Convective environments leading to microburst, macroburst and downburst events across the United States
Why this work is in the frame
A frame that forgets how it found something cannot be audited. These are the routes that admitted this work.
Bibliographic record
Abstract
Downbursts are strong downdrafts of negatively buoyant air associated with convective storms and are capable of producing severe near-surface winds. Microbursts and macrobursts are subcategories of downbursts with the horizontal extent of damaging winds smaller or larger than 4 km, respectively. From January 2000 to June 2020, the Severe Weather Event Reports provided by the National Centers for Environmental Information (hereafter: Storm Events Database) contained 927 downburst, 914 microburst, and only 27 macroburst entries. We found a spatial variability of reported downbursts that is unlikely to be a result of natural processes, but rather artificially caused by the population density. An example of this bias is the abrupt decline in the number of reported events between southern and northern Arizona.

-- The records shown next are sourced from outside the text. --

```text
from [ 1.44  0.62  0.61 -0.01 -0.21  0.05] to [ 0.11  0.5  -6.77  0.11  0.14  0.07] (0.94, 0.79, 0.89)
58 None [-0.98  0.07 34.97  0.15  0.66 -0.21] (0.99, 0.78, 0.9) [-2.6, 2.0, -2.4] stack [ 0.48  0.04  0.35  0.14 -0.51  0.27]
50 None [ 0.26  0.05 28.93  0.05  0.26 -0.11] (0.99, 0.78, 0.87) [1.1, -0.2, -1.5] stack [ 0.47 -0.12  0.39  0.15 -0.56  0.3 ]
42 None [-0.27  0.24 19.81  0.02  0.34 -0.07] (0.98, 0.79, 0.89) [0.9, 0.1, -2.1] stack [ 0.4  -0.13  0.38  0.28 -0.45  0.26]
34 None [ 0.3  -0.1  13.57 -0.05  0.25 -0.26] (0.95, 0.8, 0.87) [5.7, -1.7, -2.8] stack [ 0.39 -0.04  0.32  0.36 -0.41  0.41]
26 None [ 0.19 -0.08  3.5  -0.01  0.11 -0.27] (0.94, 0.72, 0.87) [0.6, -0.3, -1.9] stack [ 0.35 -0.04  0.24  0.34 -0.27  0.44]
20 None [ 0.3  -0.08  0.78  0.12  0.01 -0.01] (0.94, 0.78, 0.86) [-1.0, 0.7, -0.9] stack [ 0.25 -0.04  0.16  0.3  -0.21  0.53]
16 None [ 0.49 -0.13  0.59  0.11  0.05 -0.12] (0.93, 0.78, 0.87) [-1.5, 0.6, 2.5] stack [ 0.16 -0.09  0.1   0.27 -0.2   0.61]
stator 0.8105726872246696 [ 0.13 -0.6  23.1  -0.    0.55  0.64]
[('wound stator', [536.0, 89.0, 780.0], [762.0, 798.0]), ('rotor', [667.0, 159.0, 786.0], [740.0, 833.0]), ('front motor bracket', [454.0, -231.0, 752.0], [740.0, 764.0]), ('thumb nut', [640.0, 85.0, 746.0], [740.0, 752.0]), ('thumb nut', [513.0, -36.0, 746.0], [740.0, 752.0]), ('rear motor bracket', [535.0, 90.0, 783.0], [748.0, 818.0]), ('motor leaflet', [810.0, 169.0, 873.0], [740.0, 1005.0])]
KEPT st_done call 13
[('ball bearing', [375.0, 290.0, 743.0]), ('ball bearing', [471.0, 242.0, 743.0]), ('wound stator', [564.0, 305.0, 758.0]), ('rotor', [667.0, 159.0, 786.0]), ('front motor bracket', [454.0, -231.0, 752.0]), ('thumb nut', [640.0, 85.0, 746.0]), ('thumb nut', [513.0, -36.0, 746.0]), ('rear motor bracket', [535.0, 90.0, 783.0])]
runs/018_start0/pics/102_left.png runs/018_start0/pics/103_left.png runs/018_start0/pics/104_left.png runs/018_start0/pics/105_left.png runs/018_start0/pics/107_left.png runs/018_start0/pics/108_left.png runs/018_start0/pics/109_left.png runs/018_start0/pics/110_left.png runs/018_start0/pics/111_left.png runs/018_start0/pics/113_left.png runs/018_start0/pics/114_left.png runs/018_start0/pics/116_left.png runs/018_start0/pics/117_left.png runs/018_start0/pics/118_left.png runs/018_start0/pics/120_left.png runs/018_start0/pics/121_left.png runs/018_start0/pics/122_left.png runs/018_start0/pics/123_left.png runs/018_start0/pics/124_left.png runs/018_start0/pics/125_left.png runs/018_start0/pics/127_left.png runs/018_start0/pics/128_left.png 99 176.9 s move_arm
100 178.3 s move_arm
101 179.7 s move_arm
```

Combining the Storm Events Database, ERA5 reanalysis and lightning data from the National Lightning Detection Network, we showed that cold pool strength, low-level lapse rates, WINDEX, lifted condensation level, DCAPE, WMAXSHEAR, derecho composite parameter, 2-m temperature, delta theta-e and mean low-level relative humidity demonstrate some value in downburst prediction. By combining the best predictor (cold pool strength) with the least correlated WMAXSHEAR, we created a downburst environment index (DEI) and used it to model climatological frequency of favorable downburst environments. Our analysis has shown that favorable downburst environments conditioned on lightning are the most frequent during summer over Southwest and Southeast with the most extreme environments across Great Plains. The vertical profiles of theta-e for the downburst events from reanalysis are further compared against nonsevere thunderstorms and rawinsonde data from four downburst field measurement campaigns. The results show that changes in theta-e over the lowest 200 hPa are the most important for downburst formation.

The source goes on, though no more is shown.